How DHCP works Explained with Examples

This tutorial explains how DHCP works in detail through an example. Learn how DHCP clients obtain an IP configuration from a DHCP server through four DHCP communication steps.

When a host (DHCP client) needs an IP configuration, it connects to a DHCP server and requests for an IP configuration. A DHCP server contains several pre-configured IP configurations. When it receives a DHCP request from a DHCP client, it provides an IP configuration to the client from all available IP configurations.

This entire process goes through the four steps: Discover, Offer, Request, and Acknowledgment. In this tutorial, we will understand these four steps in detail.
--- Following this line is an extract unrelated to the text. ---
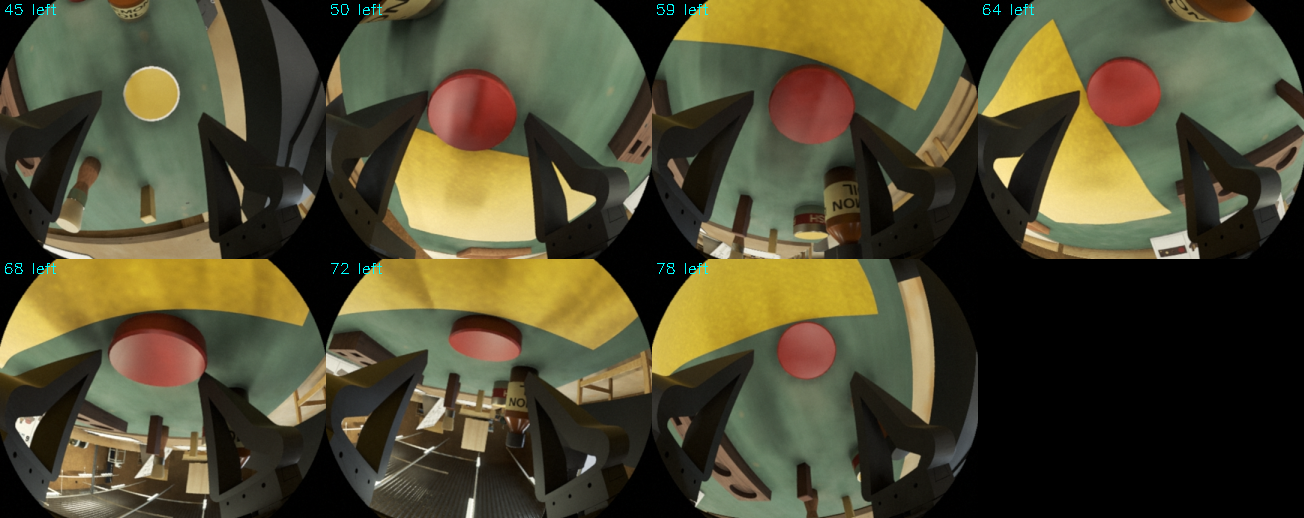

The following image shows all four steps of DHCP communication.

how dhcp works communication steps

Let's understand these steps in detail.

DHCP discovery

When we start a device, it checks whether a valid IP configuration is available or not. If the valid IP configuration is not available, the device generates a special message known as the DHCPDISCOVER message and broadcasts this message on the local LAN segment.

To broadcast DHCPDISCOVER messages, the device uses the 0.0.0.0 and 255.255.255.255 as the source address and destination address, respectively.

The 0.0.0.0 and 255.255.255.255 are two special addresses. Any device, whether it has a valid IP configuration or not, can use these addresses to send local broadcast messages.

From these addresses, the 0.0.0.0 is used as the source address. If a device does not have the source address, it can use this address to send broadcast messages. 255.255.255.255 is the local broadcast address. Any message sent on this address is received by all hosts of the local network.

DHCP offer

Since the client sends the DHCPDISCOVER message to the local broadcast address, if a DHCP server is configured on the local network, it will also receive the message. If multiple DHCP servers are configured on the local network, they all will receive the DHCPDISCOVER message.

If multiple DHCP servers are available, based on their configuration, one of them or all of them can reply to the DHCPDISCOVER message. In reply to the DHCPDISCOVER message, a DHCP server sends a DHCPOFFER message to the client.

Since the client does not have an IP address, the DHCP server cannot send the DHCPOFFER message directly to the client. Because of this, the server sets the destination address to 255.255.255.255. In other words, the server also broadcasts the DHCPOFFER message to the local network.

The DHCPOFFER message contains protocol specific information and an IP configuration. An IP configuration typically includes the following important information: the IP address for the client, the subnet mask of the proposed IP address, the IP address of the default gateway, the DNS domain name, the DNS server address or addresses, and the TFTP server address or addresses.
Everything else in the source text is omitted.